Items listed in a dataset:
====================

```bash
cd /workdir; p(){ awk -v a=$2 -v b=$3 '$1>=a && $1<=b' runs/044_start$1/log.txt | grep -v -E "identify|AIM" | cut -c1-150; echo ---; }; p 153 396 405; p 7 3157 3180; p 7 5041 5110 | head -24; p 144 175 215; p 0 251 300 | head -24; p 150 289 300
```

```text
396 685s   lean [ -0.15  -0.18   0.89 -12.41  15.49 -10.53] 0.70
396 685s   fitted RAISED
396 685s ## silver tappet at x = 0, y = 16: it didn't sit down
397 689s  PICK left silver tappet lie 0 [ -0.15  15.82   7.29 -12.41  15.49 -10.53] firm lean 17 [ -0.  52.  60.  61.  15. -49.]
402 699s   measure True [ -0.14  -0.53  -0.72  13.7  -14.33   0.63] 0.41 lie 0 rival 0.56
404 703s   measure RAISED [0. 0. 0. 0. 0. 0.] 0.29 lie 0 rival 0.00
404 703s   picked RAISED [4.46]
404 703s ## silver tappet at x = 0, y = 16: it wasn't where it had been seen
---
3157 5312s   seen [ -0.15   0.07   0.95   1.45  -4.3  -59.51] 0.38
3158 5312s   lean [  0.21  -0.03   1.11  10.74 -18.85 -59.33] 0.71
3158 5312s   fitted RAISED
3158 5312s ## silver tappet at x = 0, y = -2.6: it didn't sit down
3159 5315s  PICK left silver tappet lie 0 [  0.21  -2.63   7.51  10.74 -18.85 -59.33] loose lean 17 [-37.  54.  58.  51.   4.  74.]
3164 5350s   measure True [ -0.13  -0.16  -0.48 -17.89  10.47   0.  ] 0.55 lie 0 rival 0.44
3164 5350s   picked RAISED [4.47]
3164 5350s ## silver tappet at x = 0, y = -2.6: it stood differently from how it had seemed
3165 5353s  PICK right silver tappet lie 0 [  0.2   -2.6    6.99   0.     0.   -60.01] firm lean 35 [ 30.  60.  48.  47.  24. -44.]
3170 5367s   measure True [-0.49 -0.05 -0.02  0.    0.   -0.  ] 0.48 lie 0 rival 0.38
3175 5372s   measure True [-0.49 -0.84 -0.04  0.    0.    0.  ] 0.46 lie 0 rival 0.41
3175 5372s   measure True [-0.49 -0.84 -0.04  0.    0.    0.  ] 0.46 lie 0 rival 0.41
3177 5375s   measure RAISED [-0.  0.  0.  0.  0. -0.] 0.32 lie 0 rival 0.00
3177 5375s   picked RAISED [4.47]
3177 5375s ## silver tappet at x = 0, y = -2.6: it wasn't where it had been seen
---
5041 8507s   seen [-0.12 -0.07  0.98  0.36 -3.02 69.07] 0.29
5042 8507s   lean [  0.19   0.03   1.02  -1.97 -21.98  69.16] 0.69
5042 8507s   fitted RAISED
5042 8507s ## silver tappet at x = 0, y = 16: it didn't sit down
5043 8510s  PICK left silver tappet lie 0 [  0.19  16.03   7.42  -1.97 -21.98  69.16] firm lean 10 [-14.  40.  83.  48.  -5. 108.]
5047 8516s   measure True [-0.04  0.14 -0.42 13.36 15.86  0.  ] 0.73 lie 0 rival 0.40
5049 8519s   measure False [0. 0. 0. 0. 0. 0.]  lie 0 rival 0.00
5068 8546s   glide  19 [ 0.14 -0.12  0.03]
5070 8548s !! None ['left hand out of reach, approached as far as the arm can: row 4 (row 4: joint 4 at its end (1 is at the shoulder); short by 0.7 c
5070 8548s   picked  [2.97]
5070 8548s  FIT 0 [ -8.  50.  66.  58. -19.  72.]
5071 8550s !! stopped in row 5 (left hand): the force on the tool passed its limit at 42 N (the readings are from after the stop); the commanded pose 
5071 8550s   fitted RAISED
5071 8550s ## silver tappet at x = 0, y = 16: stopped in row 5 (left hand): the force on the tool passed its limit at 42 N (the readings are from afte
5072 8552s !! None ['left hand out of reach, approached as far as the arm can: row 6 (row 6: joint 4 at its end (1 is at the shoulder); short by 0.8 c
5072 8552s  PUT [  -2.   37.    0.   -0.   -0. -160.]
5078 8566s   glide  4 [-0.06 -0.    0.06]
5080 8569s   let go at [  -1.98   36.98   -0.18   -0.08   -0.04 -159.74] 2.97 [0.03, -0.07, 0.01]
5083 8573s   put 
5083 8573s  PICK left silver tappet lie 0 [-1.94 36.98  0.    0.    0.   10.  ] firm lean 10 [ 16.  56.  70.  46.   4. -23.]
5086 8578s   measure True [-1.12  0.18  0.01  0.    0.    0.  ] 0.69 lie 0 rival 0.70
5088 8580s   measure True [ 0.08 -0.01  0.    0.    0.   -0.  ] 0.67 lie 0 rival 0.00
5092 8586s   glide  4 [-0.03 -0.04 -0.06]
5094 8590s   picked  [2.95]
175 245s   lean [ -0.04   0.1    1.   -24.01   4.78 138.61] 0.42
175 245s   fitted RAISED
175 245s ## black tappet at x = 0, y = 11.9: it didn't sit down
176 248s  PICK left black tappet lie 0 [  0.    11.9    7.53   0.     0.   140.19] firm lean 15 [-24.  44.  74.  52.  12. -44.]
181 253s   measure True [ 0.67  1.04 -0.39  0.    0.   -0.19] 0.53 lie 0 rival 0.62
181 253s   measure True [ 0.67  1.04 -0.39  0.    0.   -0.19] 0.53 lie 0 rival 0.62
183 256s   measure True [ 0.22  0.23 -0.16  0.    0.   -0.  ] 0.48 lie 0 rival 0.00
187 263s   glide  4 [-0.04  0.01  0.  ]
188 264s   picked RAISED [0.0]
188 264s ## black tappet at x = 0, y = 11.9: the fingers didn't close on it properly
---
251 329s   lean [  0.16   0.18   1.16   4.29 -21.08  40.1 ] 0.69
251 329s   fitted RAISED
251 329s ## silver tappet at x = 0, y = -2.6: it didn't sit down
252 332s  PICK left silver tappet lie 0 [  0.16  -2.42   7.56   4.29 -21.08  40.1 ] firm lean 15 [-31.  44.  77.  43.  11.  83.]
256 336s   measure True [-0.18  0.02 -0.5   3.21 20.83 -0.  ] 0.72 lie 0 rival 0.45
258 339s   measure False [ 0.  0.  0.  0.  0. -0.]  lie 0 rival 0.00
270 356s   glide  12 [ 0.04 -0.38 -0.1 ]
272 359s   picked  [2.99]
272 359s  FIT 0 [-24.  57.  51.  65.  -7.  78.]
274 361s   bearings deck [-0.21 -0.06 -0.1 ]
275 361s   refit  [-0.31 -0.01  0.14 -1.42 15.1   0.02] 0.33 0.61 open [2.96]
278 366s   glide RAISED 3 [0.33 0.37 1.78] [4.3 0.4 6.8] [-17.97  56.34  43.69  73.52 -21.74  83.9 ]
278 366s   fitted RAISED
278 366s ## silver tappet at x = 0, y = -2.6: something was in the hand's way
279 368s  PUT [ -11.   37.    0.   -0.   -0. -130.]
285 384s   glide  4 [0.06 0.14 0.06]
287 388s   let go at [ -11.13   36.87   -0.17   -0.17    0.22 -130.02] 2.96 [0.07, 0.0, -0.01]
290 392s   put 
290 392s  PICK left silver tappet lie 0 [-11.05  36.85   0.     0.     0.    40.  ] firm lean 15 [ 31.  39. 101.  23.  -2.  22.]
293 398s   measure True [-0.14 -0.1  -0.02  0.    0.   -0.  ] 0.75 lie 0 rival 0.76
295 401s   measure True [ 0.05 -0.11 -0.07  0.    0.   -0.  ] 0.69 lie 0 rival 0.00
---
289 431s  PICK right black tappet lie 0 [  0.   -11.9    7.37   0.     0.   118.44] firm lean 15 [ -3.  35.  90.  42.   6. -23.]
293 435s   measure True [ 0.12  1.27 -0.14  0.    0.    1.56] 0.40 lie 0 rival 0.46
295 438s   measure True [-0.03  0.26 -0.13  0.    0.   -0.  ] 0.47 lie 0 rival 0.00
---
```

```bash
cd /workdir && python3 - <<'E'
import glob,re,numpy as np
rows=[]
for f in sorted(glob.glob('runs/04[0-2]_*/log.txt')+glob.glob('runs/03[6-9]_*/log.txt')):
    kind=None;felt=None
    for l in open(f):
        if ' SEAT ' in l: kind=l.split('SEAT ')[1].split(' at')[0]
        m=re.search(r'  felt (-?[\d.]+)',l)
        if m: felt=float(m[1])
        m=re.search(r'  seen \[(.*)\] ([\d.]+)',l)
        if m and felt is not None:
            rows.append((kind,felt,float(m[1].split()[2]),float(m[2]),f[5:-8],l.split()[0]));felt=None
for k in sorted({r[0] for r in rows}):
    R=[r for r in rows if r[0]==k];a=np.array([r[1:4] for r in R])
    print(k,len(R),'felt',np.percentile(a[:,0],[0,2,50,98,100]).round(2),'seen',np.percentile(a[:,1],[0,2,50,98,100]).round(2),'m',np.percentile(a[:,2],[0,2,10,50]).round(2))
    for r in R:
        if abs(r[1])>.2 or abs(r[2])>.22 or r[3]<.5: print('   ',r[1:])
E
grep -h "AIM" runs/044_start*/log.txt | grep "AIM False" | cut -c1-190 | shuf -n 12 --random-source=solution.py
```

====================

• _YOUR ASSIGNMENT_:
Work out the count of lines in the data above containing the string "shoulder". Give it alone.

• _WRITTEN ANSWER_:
2